To rebut the implication that Richmond was motivated to lie about Carr's and Rodger's participation in the offense to get a reduction in his own sentence, the government sought to prove that the substance of his testimony implicating the defendants was consistent with Richmond's initial statement to police about their involvement in the conspiracy leading up to the Metro Market transaction. We conclude that the district court did not err in ruling the statement to be admissible.

Both defendants attack the legal sufficiency of the evidence, claiming that proof of a single buyer-seller transaction, without more, is insufficient to prove the existence of a conspiracy, and citing United States v. Townsend, 924 F.2d 1385 (7th Cir. 1991). As an abstract proposition of law, this assertion appears to be correct. In Townsend, for example, the Seventh Circuit noted that " [a] sale, by definition, involves two parties; their combination for that limited purpose does not increase the likelihood that the sale will take place, so conspiracy liability would be inappropriate." 924 F.2d at 1394 (citing United States v. Manzella, 791 F.2d 1263, 1265 (7th Cir. 1986)). But the Townsend court went on to add: "By contrast, when an agreement requires something more than the simple exchange of drugs for money, such as obtaining drugs for distribution -- see, e.g., Manzella -- adding liability to that carried by the substantive offense [by charging a conspiracy] may be appropriate." Id. (emphasis in original). We find, in this case, that something more than a "simple exchange of drugs for money" occurred.

Indeed, we conclude here, as we did in United States v. Barrett, 933 F.2d 355, 358 (6th Cir. 1991), under very similar circumstances, that the evidence summarized above established more than a mere buyer-seller relationship. The proof in this case reflected generally a conspiracy to supply cocaine and showed specifically that Richmond, Rodgers, and Carr acted in concert to obtain the contraband in question. The proof further showed that they were all present, by careful prearrangement, at the site where the sale was supposed to take place. Given the degree of concert and the active participation of all three men, we are satisfied that the evidence was legally sufficient to support the existence of a conspiracy in this case.
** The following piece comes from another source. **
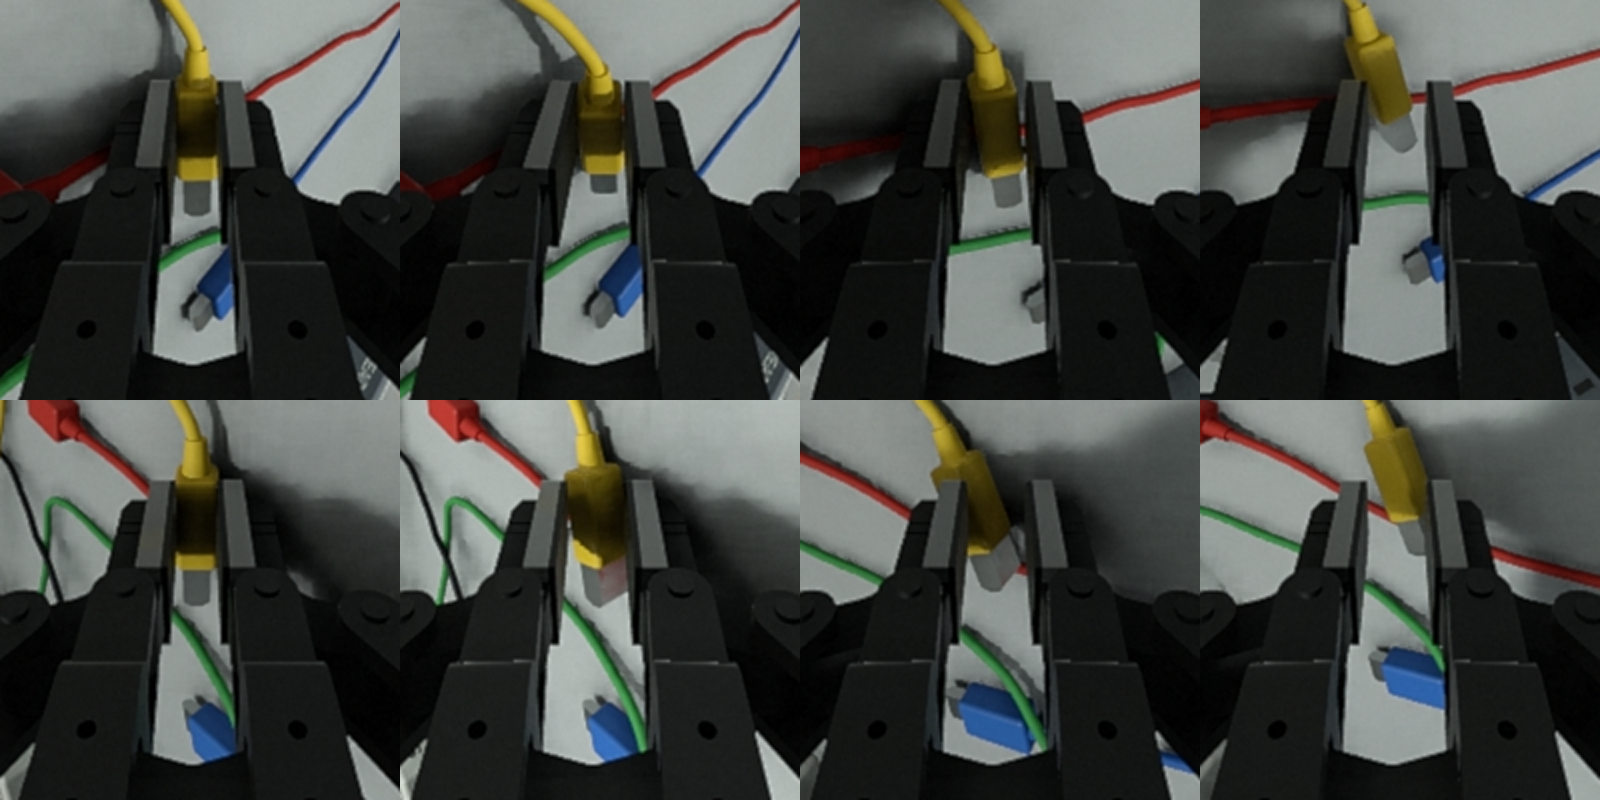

Moreover, we reject Carr's separate claim that the evidence was insufficient to tie him to the conspiracy. Richmond's testimony identifies Carr as the ultimate source of the cocaine in question and places him at the Metro Market at the time the police moved in to make the arrests. One of the arresting officers saw Carr there just before Carr fled, leaving his car behind. The fact that he was not arrested at the scene is irrelevant to a determination of his guilt.

For the foregoing reasons, we AFFIRM the district court's judgment.